首実験を終えた織田信忠は、ご丁寧にも武田信友と市川家光の首を戻しわざわざ縫い付ける。 この様に遺骸を完全な状態へと戻した後、彼は武田家の菩提寺について尋ねる。 それに答えたのは、義頼が残していった渡辺守であった。
武田信勝の追撃に際し、義頼は降伏した甲斐国人らを織田信忠に預けている。 要害山城攻略後、甲斐国を抑える必要がある以上は繋ぎとなる人物が必要となる。 その繋ぎ役として、期待された故であった。
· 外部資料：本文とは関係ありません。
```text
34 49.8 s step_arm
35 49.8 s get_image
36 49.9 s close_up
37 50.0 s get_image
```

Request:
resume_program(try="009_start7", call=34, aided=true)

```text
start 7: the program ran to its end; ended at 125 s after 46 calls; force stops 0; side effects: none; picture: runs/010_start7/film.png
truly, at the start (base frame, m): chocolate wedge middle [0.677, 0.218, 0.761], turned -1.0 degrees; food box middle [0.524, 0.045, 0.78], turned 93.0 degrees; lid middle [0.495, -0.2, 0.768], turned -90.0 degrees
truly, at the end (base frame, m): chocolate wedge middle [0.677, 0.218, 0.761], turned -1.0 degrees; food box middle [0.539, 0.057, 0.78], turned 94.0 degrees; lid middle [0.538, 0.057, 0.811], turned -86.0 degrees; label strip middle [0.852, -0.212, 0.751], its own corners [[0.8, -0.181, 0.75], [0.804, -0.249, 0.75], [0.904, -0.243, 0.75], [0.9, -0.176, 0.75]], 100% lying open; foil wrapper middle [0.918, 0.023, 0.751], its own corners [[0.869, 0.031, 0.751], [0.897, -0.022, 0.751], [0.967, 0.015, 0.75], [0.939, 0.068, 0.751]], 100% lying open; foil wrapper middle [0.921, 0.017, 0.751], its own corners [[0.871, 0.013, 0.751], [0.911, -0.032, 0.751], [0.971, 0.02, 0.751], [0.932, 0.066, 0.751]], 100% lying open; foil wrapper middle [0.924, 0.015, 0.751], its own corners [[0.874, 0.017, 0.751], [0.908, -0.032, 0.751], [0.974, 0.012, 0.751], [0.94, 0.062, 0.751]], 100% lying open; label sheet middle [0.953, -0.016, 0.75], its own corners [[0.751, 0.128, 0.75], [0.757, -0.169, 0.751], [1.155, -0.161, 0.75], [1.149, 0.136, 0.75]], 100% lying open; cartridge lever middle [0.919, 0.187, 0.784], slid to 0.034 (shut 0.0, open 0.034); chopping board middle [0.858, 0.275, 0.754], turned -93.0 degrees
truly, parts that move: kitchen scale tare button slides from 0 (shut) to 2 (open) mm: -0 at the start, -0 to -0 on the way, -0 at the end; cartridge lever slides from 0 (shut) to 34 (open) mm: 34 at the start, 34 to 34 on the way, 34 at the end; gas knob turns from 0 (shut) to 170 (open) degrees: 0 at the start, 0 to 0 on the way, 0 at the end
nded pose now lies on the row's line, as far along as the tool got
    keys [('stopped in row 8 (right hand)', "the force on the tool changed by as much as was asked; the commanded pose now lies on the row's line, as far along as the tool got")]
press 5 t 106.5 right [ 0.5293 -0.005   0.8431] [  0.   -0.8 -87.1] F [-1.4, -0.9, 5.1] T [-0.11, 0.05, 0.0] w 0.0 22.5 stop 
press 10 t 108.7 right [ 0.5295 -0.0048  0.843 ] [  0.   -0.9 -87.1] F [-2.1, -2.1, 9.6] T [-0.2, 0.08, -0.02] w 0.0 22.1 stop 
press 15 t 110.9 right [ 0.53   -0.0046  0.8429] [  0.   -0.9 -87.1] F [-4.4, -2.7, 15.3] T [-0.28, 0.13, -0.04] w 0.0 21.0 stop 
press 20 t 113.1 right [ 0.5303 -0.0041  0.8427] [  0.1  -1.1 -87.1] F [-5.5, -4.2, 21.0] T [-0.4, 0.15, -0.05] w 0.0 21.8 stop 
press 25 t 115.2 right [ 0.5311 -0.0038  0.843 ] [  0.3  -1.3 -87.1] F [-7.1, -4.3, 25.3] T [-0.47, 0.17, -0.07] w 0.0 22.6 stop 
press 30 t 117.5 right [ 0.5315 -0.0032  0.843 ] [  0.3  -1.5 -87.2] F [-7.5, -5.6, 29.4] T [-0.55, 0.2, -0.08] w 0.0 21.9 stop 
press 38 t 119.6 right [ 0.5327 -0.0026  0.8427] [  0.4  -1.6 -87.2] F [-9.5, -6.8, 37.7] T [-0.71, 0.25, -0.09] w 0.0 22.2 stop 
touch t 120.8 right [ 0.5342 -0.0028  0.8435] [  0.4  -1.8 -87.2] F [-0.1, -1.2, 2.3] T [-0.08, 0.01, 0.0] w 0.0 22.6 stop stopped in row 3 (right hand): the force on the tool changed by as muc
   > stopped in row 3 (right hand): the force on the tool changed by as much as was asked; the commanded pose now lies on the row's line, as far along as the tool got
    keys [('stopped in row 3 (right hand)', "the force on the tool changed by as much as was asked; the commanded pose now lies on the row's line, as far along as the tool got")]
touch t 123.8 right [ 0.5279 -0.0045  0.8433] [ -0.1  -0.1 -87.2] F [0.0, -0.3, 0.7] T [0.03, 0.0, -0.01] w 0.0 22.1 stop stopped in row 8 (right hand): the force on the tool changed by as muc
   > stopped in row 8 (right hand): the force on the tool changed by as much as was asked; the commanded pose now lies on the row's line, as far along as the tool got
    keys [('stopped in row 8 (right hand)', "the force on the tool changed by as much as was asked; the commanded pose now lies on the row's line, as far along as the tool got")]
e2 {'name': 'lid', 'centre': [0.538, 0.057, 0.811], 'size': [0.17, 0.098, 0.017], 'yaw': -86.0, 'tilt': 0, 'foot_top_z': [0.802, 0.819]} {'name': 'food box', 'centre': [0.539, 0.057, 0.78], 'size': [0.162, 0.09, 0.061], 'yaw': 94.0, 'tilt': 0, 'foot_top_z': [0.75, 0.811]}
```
話を戻して、尋ねられた渡辺守は恵林寺と住職の快川紹喜の存在を告げる。 彼は土岐氏の流れを汲んでおり、武田信玄によって招かれた人物である。 その血筋から、武田家と美濃斎藤家との外交僧も務めた事もあった。
「では守。 この二人の供養だが、その住職殿に頼むよう繋ぎを取ってくれ」
「御意」
その後、快川紹喜は承諾する。 やがて二人の遺骸の他にも、武田家の兵は快川紹喜によって供養が行われた。 ただ数が多い故に、運ぶのには時間が掛かりすぎるとして大胆にも快川紹喜は要害山城を訪れたいと告げる。 これには織田信忠を驚いたが、その後、大いに笑うとこれを承諾した。
するとわざわざ彼は、恵林寺に氏家行広を派遣して道中を護衛させると言った好待遇を行っている。 そして快川紹喜も堂々としたもので、臆する事なく彼らと同行し要害山城へと現れた。 そして、要害山城の本丸にて経を唱え全員が討ち死にした武田兵を弔う。 だがそれで終わらず、快川紹喜は鎮魂の碑を建てる許可を願い出た。
この申し出には、織田勢の将より不満が漏れだす。 しかし織田信忠は、その申し出を許した。 どうも理由は分からないが、彼は快川紹喜を気に入ったらしい。 そしてそれは快川紹喜も同じらしく、穏やかな笑みを浮かべながら織田信忠へ礼を述べたのであった。
なお、戦後に要害山城は破棄されるが、本丸のあった場所には規模は大きくないながらも寺が建立される。 その寺は恵林寺の別院であり、管理は恵林寺に任される事になるがそれは後の話であった。
事実上、武田家最後の抵抗です。
時間稼ぎの捨て駒と相成りました。
ご一読いただき、ありがとうございました。